Case study
Major U.S. utility company improved advanced metering infrastructure data processing times by 300% with UST IQ on AWS Cloud
OUR CLIENT
Ranked as one of the largest energy companies in the world, this client serves approximately 40 million electric and gas utility customers in North America. The company generates nearly $15 billion in annual revenue and employs more than 15,000 people.
THE CHALLENGE
Utility company wanted to replace end-of-life AMI application with modern cloud solution
The utility company’s advanced metering infrastructure (AMI) solution was nearing its end-of-life. This situation was the optimal time to shift to a cloud-based SaaS subscription solution to minimize capital expenditures and deploy a more modern, agile infrastructure. Because of the company’s vast operations, it needed a robust solution that could process at least 24 TB of data annually from more than six million meters and approximately 4,500 data tracking units. The solution also needed to:
- Provide near real-time data processing capabilities.

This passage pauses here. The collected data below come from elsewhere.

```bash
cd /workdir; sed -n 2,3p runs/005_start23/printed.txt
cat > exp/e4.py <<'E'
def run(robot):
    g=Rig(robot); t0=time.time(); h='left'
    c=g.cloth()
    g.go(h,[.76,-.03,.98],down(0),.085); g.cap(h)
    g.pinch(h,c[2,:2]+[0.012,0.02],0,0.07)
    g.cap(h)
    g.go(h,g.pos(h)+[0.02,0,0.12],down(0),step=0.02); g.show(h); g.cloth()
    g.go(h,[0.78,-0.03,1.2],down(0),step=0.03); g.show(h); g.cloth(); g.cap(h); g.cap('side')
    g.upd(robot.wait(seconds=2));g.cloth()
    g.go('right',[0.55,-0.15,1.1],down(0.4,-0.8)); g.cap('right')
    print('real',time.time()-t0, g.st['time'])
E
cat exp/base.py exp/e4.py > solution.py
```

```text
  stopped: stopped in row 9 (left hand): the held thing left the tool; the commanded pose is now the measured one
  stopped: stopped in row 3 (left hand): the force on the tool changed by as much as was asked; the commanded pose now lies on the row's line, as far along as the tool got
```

- Generate 30-day rolling usage averages.
- Offer transparency so operations personnel could proactively identify issues.
THE TRANSFORMATION
Robust, flexible UST IQ on AWS Cloud met company’s rigorous data processing needs
After deploying UST IQ on AWS Cloud, the gas company had the modern SaaS solution it wanted. The project team created a cloud-based data warehouse to store and manage the enormous amount of data generated by the utility meters and data tracking units. UST IQ’s flexible data processing, curation, and analysis capabilities allowed the operations team to create dimensional models to generate the 30-day rolling averages, gain insights from the usage data, and identify potential problems as quickly as possible.
THE IMPACT
Utility company reduced AMI data processing timeframes by 300%
The new cloud-based AMI solution provided the robust data processing capabilities the company needed. Now, the operations team could analyze more than 300 million account records in less than two hours on a daily basis - a 300% improvement in processing time that far exceeded established performance SLAs compared to the legacy solution. With 5-minute micro-batch streaming, the company also gained the near real-time data processing it wanted. By migrating from a capital-intensive on-premises solution to a more cost-effective SaaS subscription solution, the company eliminated up-front CAPEX costs and significantly reduced its total cost of ownership.